Et cela durait jusqu’à ce que la Lune se lève, jusqu’à ce que le chevalier s’endorme, parfois une larme lui perlant à l’œil. Et jamais l’écuyer, endormi, ne répondait à ces longs monologues nocturnes.
Enfin, au bout du douzième jour, alors que le soir commençait à poindre, le chevalier et son serviteur virent les arbres se clairsemer enfin, laissant place à une clairière au centre de laquelle se dressait quelques bâtisses. Ils arrivèrent devant la porte de la plus grande des habitations et frappèrent à l’huis. Un homme plus épais que haut leur ouvrit. Son visage se perdait dans une masse de cheveux et de barbe châtain d’où jaillit une voix aux accents rudes.
– Je vous souhaite la bienvenue, chevalier.
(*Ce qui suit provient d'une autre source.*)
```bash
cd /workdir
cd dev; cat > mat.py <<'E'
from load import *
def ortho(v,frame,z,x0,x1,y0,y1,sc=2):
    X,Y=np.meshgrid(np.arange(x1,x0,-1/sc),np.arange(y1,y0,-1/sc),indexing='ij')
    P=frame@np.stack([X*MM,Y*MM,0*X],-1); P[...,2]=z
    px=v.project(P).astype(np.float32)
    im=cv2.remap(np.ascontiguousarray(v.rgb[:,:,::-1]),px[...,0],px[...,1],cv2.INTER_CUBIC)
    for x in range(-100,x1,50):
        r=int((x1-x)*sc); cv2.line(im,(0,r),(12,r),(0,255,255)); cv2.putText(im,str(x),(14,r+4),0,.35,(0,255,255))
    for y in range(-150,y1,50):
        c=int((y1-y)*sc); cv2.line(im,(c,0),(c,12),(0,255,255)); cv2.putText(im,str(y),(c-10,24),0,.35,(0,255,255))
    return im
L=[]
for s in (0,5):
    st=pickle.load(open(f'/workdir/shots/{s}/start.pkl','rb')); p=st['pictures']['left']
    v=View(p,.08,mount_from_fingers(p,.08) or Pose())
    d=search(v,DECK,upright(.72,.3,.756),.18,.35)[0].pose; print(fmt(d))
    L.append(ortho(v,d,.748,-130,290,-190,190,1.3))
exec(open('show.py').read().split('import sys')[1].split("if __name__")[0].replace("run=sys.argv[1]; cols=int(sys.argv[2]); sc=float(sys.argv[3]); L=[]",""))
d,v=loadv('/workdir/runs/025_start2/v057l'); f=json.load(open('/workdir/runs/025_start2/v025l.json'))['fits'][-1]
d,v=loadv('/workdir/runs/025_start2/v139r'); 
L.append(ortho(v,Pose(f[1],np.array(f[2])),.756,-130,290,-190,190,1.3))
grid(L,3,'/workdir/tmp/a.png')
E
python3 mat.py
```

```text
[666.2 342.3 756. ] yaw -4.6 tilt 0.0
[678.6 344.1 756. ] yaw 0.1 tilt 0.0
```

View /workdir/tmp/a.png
Que puis-je faire pour vous ?
– Le gîte pour la nuit, ainsi qu’une place autour du feu pour ce soir, si cela est possible.
– Je peux vous héberger, oui. Mais il faut que vous sachiez que cela pourrait s’avérer dangereux. La lune est finissante, ces jours-ci…
On pria Od d’entrer et on lui conta l’histoire étrange dont les lieux étaient témoin.
– Chaque mois, lorsque la Lune est finissante, un homme de magie et sa compagnie viennent piller le peu que nous avons. Durant trois jours, ils viennent et repartent avec nos richesses. Le premier soir, ils prennent la nourriture. Le deuxième soir, ils prennent l’argent. Le troisième soir, ils prennent l’alcool. La seule fois que nous avons eu la malheur de résister, ils ont mis à sac notre hameau et enlevé trois enfants, afin que ne nous vienne pas l’idée de recommencer.
En disant cela, le chef de maison laissait s’échapper quelques sanglots. Le chevalier, ému par la détresse de cet homme, promit de faire tout ce qu’il pouvait pour mettre fin à cette situation en défiant le mage.